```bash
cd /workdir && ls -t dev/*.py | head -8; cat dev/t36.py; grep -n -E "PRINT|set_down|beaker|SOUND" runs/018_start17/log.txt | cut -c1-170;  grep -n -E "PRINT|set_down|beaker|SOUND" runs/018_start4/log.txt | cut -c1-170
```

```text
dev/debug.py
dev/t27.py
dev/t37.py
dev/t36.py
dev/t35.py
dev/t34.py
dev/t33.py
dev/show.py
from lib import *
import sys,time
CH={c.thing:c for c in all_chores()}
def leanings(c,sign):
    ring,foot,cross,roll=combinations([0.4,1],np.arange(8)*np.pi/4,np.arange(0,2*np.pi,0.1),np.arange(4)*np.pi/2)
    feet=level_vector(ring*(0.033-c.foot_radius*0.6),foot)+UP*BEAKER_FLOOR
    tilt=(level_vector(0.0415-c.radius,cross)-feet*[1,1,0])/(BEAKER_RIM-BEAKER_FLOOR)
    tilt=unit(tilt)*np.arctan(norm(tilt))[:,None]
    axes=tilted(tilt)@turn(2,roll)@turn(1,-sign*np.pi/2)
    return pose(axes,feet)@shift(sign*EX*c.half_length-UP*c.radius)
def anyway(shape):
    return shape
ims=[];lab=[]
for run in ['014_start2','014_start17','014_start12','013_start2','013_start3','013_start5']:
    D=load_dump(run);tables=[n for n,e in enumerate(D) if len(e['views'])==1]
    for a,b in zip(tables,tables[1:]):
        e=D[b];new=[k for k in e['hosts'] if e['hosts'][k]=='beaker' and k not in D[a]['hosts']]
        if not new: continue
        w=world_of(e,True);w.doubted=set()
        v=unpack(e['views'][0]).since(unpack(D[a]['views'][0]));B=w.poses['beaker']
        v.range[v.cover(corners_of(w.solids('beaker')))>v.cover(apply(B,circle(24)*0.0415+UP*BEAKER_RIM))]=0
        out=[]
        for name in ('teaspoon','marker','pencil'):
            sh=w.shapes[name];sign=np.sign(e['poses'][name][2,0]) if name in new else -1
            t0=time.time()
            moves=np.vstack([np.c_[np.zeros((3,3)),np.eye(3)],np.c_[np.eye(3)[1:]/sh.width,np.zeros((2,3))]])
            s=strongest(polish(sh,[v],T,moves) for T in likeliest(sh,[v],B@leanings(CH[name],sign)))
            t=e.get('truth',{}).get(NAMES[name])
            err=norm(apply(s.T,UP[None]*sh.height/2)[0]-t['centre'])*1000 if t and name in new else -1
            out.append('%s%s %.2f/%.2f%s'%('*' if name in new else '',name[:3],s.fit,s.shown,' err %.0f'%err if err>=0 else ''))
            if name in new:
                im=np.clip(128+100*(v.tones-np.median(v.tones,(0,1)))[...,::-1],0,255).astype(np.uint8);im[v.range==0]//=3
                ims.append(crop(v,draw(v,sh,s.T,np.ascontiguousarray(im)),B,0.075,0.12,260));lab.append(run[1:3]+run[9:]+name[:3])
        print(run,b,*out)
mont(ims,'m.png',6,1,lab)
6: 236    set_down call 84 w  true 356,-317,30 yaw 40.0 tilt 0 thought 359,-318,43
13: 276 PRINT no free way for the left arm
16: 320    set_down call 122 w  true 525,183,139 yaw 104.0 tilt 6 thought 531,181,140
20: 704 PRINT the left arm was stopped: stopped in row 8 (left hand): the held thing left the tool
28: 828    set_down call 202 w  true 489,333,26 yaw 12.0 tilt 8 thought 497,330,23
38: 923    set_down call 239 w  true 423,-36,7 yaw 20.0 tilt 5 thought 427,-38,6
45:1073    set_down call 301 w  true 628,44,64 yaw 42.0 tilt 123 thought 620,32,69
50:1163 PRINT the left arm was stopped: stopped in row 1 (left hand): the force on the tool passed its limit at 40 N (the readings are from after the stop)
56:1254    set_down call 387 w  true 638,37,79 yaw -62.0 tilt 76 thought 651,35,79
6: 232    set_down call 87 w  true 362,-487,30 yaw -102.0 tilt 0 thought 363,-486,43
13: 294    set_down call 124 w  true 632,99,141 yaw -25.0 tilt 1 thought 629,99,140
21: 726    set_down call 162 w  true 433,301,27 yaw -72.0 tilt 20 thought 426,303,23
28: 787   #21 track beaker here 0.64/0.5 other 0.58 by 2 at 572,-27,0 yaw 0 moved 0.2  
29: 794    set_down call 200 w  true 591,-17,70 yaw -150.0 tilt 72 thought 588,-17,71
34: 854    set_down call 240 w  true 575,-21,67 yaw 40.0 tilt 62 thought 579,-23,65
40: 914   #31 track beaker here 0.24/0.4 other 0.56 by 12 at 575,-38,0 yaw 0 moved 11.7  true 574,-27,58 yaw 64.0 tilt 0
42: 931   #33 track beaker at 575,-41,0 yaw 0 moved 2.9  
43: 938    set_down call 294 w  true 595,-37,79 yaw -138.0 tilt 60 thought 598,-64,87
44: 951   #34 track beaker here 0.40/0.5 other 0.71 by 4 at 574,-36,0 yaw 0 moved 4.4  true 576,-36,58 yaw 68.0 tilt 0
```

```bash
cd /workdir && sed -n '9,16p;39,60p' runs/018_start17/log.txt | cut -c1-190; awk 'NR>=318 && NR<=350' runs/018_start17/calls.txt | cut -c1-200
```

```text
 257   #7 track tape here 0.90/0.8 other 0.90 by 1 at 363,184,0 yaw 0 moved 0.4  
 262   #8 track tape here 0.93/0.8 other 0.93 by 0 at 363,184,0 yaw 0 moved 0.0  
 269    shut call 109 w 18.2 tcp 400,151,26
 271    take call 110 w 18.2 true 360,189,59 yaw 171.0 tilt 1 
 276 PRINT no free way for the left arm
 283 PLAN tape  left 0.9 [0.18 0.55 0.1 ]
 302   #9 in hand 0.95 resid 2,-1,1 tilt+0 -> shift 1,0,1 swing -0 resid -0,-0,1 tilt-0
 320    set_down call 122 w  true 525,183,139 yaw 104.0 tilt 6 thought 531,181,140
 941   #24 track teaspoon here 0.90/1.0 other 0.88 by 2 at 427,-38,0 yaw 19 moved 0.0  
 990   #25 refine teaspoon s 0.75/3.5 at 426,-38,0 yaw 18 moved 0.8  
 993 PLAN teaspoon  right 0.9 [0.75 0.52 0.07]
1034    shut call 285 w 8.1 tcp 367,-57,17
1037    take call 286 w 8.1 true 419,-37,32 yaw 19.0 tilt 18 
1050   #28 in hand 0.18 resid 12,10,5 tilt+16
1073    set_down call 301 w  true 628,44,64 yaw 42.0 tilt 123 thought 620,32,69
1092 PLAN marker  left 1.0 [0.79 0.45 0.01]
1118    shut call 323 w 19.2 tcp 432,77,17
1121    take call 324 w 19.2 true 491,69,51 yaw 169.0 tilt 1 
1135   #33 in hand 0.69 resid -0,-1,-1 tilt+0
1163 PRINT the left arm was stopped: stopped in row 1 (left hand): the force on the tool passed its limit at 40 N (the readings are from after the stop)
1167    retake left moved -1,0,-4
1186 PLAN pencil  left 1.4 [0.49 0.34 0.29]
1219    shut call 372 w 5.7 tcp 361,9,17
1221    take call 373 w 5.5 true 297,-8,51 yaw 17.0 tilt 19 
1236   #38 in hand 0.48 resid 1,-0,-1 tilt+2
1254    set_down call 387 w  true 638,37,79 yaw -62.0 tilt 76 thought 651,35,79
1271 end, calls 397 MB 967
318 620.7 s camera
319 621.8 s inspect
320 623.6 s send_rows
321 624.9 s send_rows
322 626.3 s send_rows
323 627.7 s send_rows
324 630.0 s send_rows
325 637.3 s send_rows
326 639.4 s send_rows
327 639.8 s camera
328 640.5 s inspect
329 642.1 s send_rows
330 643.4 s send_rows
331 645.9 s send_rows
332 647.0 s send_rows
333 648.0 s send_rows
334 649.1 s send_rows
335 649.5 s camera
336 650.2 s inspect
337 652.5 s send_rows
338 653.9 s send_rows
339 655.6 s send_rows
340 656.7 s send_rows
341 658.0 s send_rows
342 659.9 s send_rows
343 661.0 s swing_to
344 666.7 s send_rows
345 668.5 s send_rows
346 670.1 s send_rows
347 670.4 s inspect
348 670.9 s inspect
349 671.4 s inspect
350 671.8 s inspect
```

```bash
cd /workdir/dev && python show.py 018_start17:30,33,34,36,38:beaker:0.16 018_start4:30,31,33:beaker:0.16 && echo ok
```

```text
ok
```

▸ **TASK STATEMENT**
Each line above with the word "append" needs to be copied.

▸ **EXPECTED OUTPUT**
            out.append('%s%s %.2f/%.2f%s'%('*' if name in new else '',name[:3],s.fit,s.shown,' err %.0f'%err if err>=0 else ''))
                ims.append(crop(v,draw(v,sh,s.T,np.ascontiguousarray(im)),B,0.075,0.12,260));lab.append(run[1:3]+run[9:]+name[:3])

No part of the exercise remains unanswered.